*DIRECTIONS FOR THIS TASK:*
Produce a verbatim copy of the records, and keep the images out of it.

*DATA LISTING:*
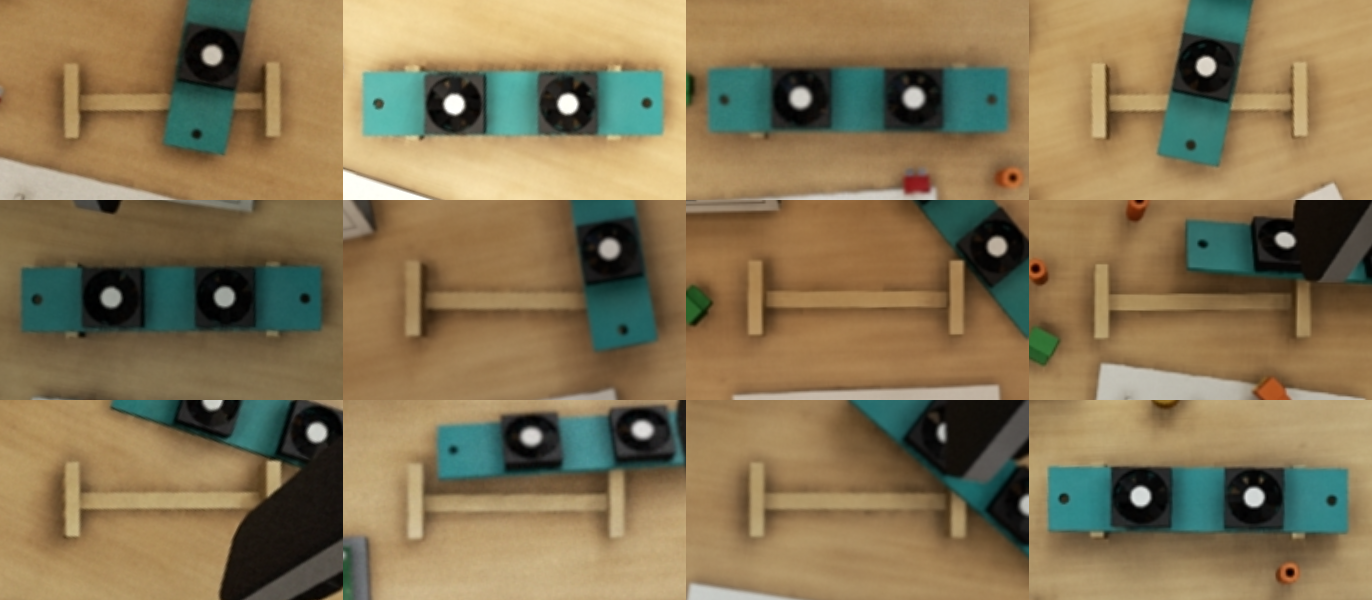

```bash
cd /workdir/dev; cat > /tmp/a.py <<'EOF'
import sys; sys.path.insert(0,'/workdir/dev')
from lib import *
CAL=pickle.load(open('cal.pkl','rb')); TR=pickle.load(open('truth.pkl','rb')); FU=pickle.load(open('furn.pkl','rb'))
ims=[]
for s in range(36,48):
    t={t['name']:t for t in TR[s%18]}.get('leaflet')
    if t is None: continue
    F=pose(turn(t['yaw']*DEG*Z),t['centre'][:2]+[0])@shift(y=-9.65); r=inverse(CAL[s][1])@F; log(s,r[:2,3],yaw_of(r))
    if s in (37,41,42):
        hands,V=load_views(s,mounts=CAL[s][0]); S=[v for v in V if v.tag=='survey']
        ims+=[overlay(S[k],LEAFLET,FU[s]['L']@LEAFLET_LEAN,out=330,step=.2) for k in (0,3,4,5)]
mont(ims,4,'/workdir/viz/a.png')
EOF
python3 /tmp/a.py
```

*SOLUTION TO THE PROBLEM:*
```bash
cd /workdir/dev; cat > /tmp/a.py <<'EOF'
import sys; sys.path.insert(0,'/workdir/dev')
from lib import *
CAL=pickle.load(open('cal.pkl','rb')); TR=pickle.load(open('truth.pkl','rb')); FU=pickle.load(open('furn.pkl','rb'))
ims=[]
for s in range(36,48):
    t={t['name']:t for t in TR[s%18]}.get('leaflet')
    if t is None: continue
    F=pose(turn(t['yaw']*DEG*Z),t['centre'][:2]+[0])@shift(y=-9.65); r=inverse(CAL[s][1])@F; log(s,r[:2,3],yaw_of(r))
    if s in (37,41,42):
        hands,V=load_views(s,mounts=CAL[s][0]); S=[v for v in V if v.tag=='survey']
        ims+=[overlay(S[k],LEAFLET,FU[s]['L']@LEAFLET_LEAN,out=330,step=.2) for k in (0,3,4,5)]
mont(ims,4,'/workdir/viz/a.png')
EOF
python3 /tmp/a.py
```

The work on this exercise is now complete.